Hints and Tips From a Chronic Writer

My writer's group frequently calls me 'relentless' when it comes to always writing.

Hints and Tips From a Chronic Writer

My writer's group frequently calls me 'relentless' when it comes to always writing. I think they need a little more than "I can't not write," which is something of a condition of mine. There's a kind of joke between myself and my family, and generally involves the laptop I take with me as a kind of security blanket - "It's been ten minutes, of course I'm writing something."

I'm a little bit annoying that way. I can, have, and will hold things up because I have to finish up a thought.

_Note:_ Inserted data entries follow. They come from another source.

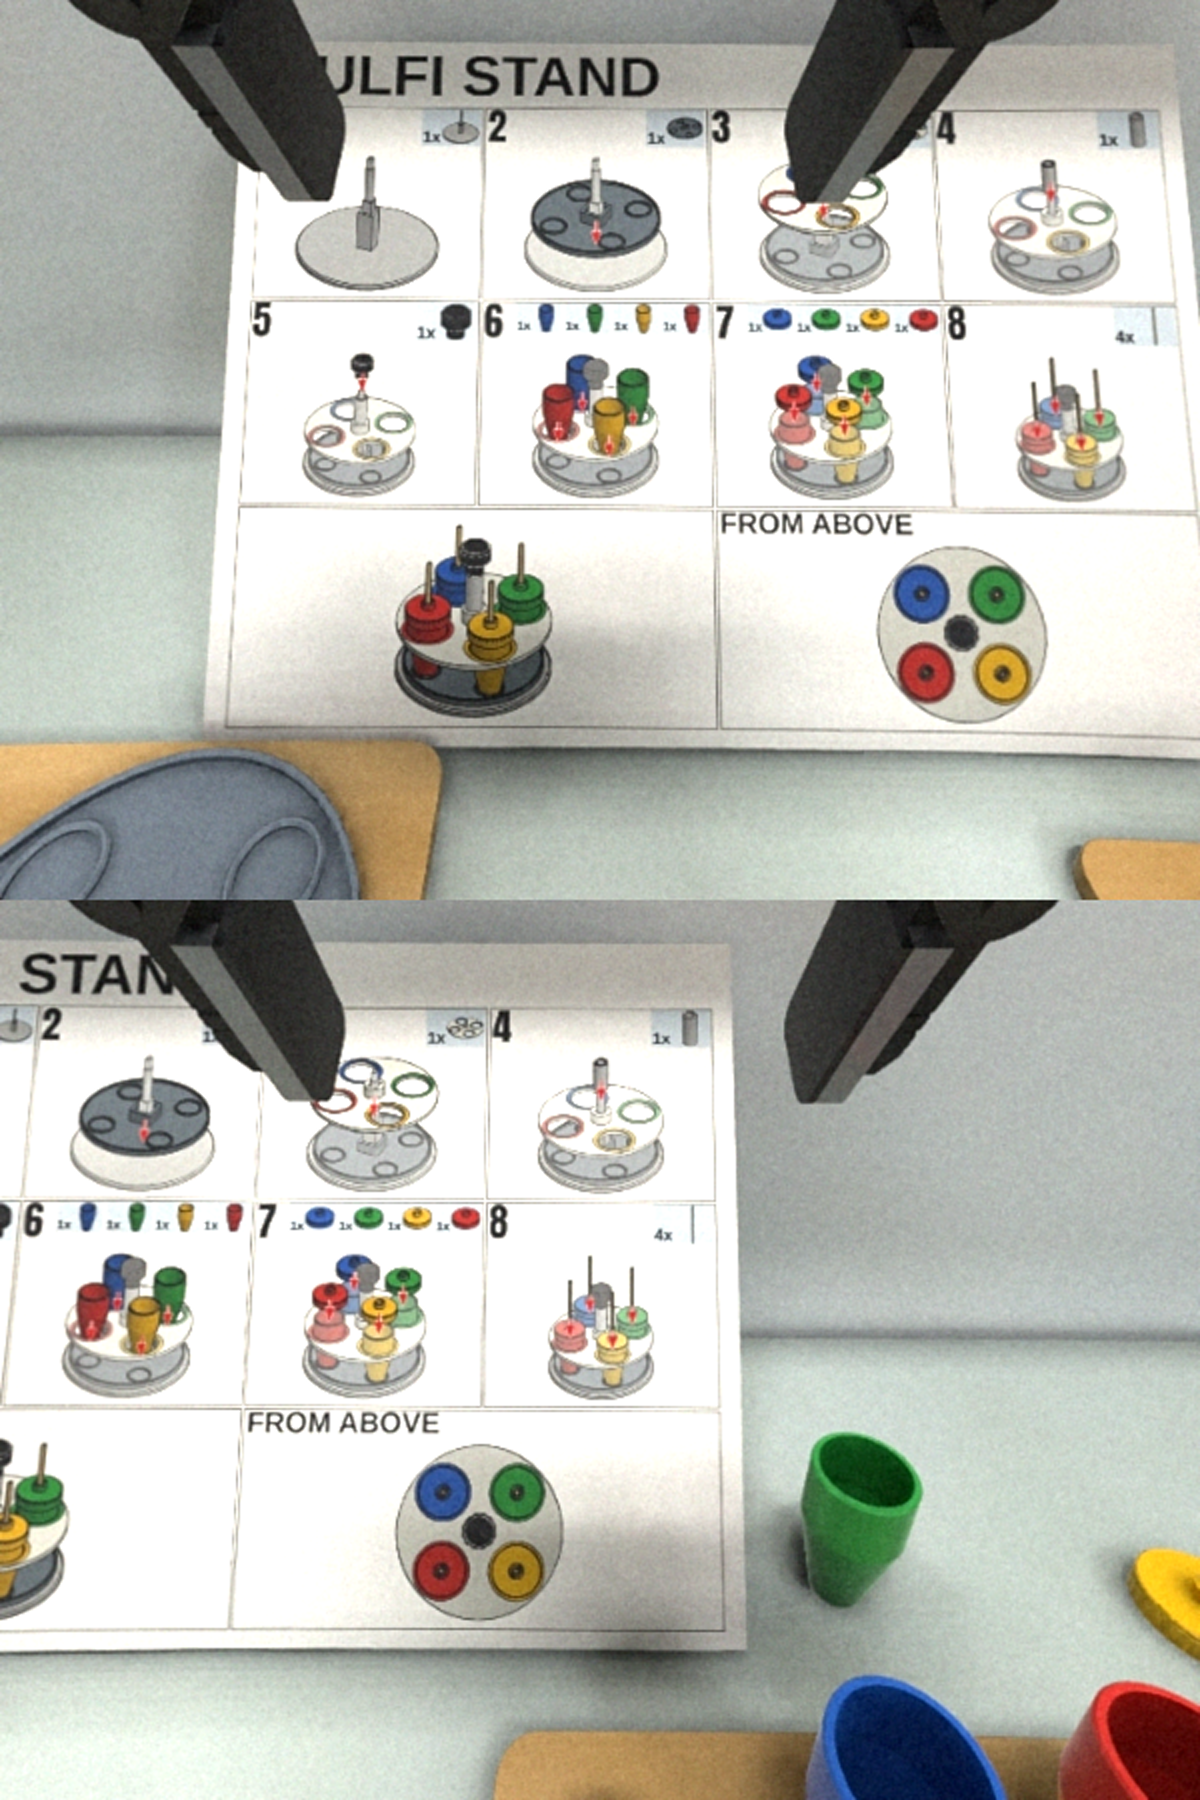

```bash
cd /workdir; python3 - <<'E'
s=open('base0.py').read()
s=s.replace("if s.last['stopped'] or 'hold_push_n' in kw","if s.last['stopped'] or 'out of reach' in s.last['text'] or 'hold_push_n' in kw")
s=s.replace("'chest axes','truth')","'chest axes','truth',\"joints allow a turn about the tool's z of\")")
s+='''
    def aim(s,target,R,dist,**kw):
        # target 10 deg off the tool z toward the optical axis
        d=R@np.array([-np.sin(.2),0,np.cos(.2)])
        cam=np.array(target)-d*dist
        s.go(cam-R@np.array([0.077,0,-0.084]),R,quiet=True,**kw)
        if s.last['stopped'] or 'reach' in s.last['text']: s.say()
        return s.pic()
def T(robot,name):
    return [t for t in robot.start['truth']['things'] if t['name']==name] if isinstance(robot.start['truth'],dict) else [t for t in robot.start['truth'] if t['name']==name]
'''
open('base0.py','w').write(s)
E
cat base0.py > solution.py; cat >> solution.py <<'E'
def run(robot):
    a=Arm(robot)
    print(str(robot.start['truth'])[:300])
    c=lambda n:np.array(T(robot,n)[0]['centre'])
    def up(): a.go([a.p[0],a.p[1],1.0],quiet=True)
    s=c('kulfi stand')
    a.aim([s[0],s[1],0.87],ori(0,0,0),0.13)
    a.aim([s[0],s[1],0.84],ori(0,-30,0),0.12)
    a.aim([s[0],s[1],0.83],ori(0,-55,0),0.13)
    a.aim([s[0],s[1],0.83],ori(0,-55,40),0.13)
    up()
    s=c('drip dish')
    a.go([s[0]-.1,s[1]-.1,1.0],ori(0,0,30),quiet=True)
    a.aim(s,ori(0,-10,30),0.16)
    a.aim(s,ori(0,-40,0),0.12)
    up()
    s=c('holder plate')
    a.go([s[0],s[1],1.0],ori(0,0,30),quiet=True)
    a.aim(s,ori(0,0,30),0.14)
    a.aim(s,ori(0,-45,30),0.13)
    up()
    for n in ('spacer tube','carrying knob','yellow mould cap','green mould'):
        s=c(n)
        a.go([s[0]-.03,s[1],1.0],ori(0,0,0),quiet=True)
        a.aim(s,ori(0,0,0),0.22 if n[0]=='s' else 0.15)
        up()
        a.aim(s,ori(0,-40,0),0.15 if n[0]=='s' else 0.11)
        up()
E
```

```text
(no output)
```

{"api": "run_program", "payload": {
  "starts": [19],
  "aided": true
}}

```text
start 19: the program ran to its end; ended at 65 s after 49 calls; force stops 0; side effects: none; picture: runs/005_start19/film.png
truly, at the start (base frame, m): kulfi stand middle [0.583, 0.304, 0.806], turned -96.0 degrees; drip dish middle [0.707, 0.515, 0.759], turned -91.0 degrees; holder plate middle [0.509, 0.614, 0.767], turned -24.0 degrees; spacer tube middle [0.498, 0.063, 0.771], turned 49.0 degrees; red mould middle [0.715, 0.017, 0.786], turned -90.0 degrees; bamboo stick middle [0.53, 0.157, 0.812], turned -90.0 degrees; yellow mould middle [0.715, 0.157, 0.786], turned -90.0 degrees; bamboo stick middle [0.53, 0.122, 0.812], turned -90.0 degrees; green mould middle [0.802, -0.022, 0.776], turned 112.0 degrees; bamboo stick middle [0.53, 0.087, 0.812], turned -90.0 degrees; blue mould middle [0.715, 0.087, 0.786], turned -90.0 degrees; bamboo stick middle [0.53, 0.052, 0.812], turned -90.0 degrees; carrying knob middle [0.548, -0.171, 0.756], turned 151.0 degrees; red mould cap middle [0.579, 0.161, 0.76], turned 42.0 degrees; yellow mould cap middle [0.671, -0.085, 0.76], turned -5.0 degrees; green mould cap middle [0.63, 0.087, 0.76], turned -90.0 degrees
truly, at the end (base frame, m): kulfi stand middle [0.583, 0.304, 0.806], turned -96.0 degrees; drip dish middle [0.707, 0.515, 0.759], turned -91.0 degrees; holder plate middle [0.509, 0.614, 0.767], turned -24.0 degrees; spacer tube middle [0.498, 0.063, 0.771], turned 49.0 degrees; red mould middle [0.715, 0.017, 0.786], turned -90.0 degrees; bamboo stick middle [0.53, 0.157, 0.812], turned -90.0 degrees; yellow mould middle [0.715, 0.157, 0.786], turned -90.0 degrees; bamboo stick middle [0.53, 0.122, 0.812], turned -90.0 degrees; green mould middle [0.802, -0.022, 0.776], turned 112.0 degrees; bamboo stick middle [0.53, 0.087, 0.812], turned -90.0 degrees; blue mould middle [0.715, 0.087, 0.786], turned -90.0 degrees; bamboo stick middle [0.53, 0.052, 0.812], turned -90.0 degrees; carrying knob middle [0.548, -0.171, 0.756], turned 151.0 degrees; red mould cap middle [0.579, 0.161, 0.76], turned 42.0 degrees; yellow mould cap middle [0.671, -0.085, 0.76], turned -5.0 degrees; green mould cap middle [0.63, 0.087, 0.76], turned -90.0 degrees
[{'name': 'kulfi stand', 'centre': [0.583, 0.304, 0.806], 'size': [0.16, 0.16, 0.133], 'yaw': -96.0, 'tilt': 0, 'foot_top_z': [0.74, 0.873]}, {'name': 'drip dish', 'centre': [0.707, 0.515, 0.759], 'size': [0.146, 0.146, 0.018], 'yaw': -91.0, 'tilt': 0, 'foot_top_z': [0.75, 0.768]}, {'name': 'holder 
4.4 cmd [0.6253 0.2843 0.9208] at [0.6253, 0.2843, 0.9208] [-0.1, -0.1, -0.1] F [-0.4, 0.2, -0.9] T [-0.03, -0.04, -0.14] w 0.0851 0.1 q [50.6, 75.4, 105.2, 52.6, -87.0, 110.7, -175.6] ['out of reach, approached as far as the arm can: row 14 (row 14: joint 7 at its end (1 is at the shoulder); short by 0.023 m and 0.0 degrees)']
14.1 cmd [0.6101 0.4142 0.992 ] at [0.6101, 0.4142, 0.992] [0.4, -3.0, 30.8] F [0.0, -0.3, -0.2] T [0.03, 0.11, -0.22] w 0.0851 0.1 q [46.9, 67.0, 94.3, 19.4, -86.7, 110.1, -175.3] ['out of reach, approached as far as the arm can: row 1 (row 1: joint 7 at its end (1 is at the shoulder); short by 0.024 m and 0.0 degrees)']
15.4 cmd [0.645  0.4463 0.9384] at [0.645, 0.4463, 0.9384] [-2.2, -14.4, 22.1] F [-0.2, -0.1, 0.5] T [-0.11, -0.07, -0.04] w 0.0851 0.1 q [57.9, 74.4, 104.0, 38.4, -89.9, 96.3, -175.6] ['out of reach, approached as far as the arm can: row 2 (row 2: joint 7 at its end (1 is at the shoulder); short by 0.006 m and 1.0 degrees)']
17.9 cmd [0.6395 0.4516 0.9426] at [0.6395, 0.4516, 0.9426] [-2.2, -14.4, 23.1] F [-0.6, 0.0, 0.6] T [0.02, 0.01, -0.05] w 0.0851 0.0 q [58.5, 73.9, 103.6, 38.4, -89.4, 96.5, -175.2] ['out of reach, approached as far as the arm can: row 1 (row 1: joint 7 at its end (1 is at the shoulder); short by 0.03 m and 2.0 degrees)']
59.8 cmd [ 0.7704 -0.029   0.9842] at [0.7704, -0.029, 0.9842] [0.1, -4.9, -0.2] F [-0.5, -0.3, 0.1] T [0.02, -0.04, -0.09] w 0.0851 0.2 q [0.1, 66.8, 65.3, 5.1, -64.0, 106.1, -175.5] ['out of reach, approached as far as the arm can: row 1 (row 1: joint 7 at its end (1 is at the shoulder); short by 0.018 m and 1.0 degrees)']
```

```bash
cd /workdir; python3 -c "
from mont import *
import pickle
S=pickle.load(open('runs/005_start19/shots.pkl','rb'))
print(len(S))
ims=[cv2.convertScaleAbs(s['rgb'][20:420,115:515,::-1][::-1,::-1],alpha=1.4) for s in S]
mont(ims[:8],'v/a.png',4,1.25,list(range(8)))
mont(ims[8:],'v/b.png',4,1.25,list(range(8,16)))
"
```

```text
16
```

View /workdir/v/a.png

It's mildly entertaining to me that there's others who want that life. It can be a curse, I gotta be honest. But... if you really want that curse - here's what you can do.

Find a Source of Prompts

There's writer's prompts in a lot of social media. Most of them are a sentence or two long. Me? I ask my followers and readers to give me prompts via a forum I run. For my writer's group, there's hosts of people who submit prompts that are five words or less long. And we do that once a week, so you can take your pick from them.

Also browsing social media full of other creative people can help the gears keep turning. There's loads of people with interesting takes on fantasy and science fiction. That can inspire interesting new angles into your writing.

Write Every Day

It's getting a good habit established, and it doesn't have to be writing in your primary work. Writing a short story every day helps loosen the mental cobwebs and helps me relax about writing.

My daily flash fictions are not just a mental exercise. They got me used to the idea that I can't win them all. I can't please everyone, and I can improve for the next story. And the next one, and the next one...

It's kind of a "fail faster" vibe, if I must be honest.

Share the Results

As shown in the link above, I don't keep these things to myself. I put them out into a public arena to be judged by an unknown amount of readers [honestly, about two to five people actively get back to me on the regular] and then I do it every day.

It eliminates my fear of being judged negatively, mostly because hardly anyone has anything to say about it at all [can I have some cheese to go with this whine?]. It also destroyed my panic about being published. I publish these things every day. It's routine.

And you might get more prompts or ideas out of it.

Collate the Good Ideas

When something actually turns out to be popular thanks to whatever feedback obtained, keep notes on that stuff. If it compels the audience that finds you, then it might just compel a publisher to take you on. You never know.

And if you get enough material about it to gather a plot, then you're most of the way there. And it might be easier to wring a novel or even a series out of the thing.

For the record, I don't just stitch together my flash fictions into a lower-effort novel. I use those as a kind of springboard or inspiration towards a whole book. Or, in the case of A Devil's Tale, a series of books.

Concentrate on Writing

Or, as I used to put it, "Write now, edit later." It's easy for the inner editor to take over your mind and make you delete everything until you have a blinking cursor and unending frustration.

Write that thing, then fix whatever might be wrong with it. Never delete unless it's absolutely unnecessary excess verbiage. Or places where you put the same word twice in the same paragraph. That's where you need to edit. Obviously.

One rule I have about editing is - it's better to put more in than cut it down. Clarity is better than obscurity. Don't like a word? Put in a better one. Grow that thing rather than chopping it down to a stump or... knowing some editing types [Hi, Mum!] leaving the writing equivalent of a hole in the ground.

Focus on the story you want to tell first. Only worry about telling it properly after you've got it down.

Have Fun With it

If you're not having fun, why are you writing in the first place? Yes, sometimes the process is arduous, or troublesome. Sometimes, you wind up wiki-walking into fascinating labyrinths and forget what you were writing about in the first place. Sometimes... you're just not feeling it.

But if you write just to have fun... it's not that troublesome in the end.

If it makes you cackle like a witch, or laugh like an evil scientist, then you're on the right track. Even if you spend two pages to tell a phenomenally stupid joke... you're doing a great job.

Love the process of creation, and have fun relentlessly writing.